Take the best possible care of yourself…of your emotional being, your mental, spiritual and physical being. Eat properly..Don’t allow yourself to get too hungry or to go without meals. Try not to overeat. Often we experience a gnawing, empty feeling that we mistake as hunger and seek to fill that void with food that may be hard to digest or upsetting. Become informed of both the dynamics of grief and of suicide so your grief is not unnecessarily complicated by myths, fears and biases. Pace yourself. This process is aptly called “grief work” and it is truly the most exhausting task your emotions, mind or your physical body will ever be called upon to do. You may experience some physical symptoms, for grief often manifests itself physically. Do not dismiss physical symptoms…see a doctor.

Grief and the work place. For many bereaved it is an economic necessity to return to work as soon as the funeral is over. Others return to work soon as a means of keeping mentally occupied and find solace in their work. Some postpone returning to their job fearing the additional stress created by work. Work can be helpful in restoring routine in one’s life. Most employers are compassionate and sympathetic. Some have firsthand knowledge of loss and grief and extend encouragement and understanding. Others have a very unrealistic opinion of how long it takes to “get over” a family members death and may not be tolerant of mistakes, preoccupation or quick trips to the bathroom to dry tears. It is advisable to discuss your limits and concerns with your employer, perhaps arrive at a compromise whereby you are allowed to work a few hours a day in the beginning.

Suicidal Thoughts Are Scary. When someone we love dies we are overwhelmed by the pain of loss and by fear of the future without them. We may believe we cannot endure the intensity of the pain. For a time, we may not wish to. After suicide the surviving family members have been shown the worst possible example of how one can end pain and problems and one may view ending their life as a way to stop hurting. It is normal to want to escape the pain of loss and grief and not abnormal to think of ending one’s life to escape it. But there is considerable difference between having suicidal thoughts and acting upon them. If you are obsessed with thoughts of killing yourself, begin to seriously consider means of ending your life or you believe you don’t deserve to live due to some circumstance surrounding the loved one’s death, see a mental health professional without delay. Don’t compound the loss and magnify the grief of others by this manner of resolving your own.

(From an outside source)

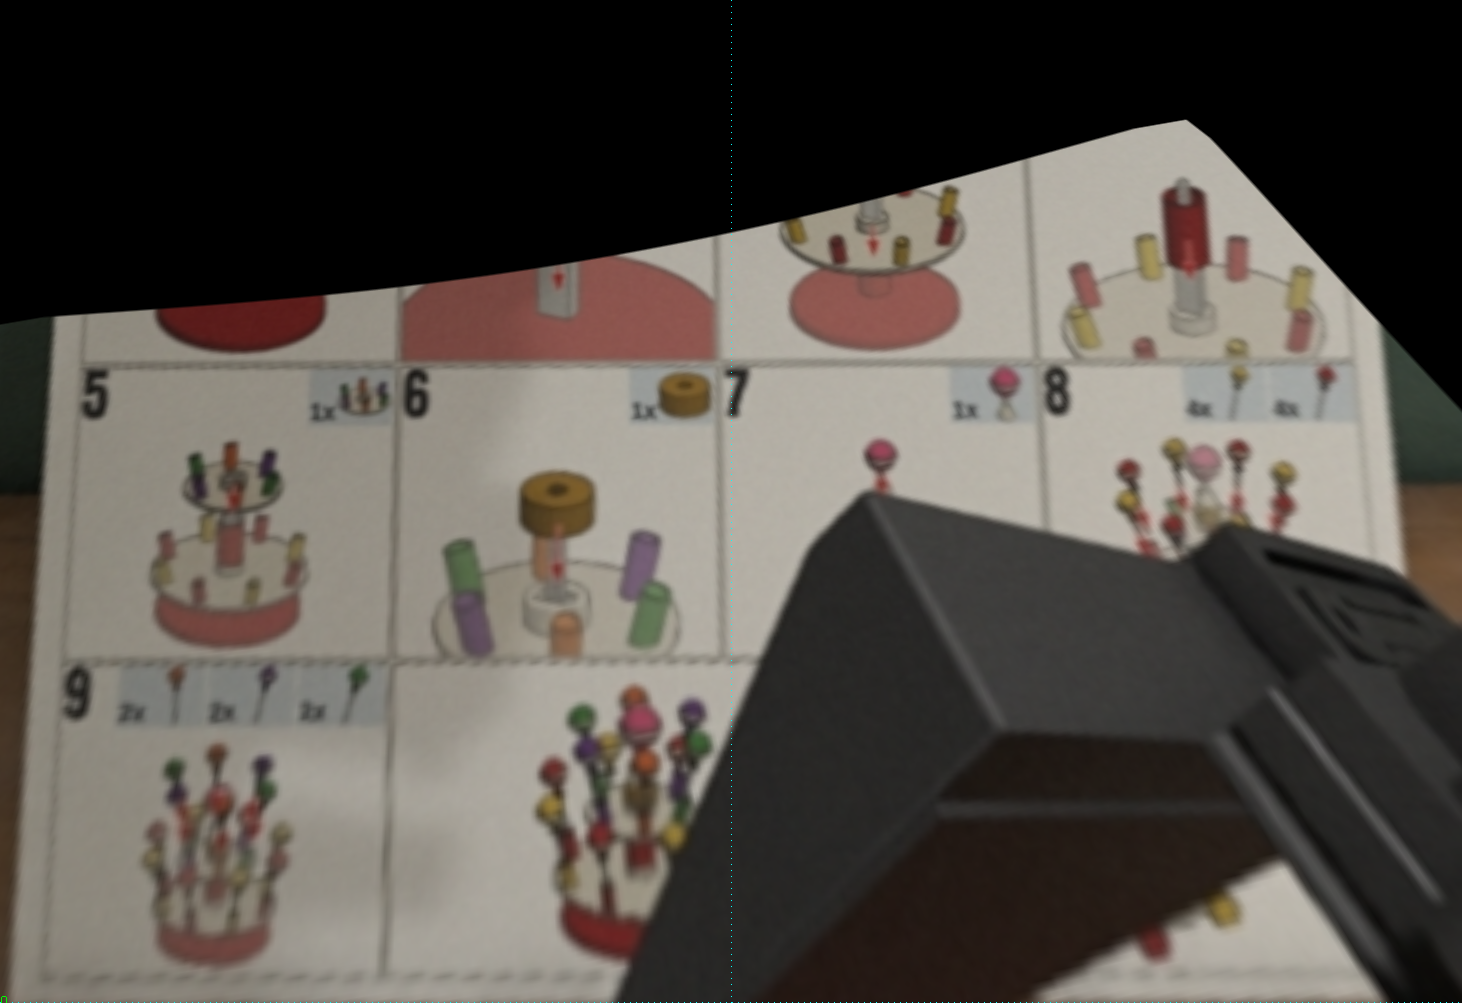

What’s normal. What’s not. Grief, as we are taught to understand it, is intensely distorted when suicide is the cause of death. You may question whether your feelings are normal. Most likely they are and you are experiencing normal emotional reactions to an abnormal occurrence…suicide. Grief after suicide is often very effectively addressed within the safe, understanding environment of a suicide survivor support group. Never hesitate to seek professional counseling.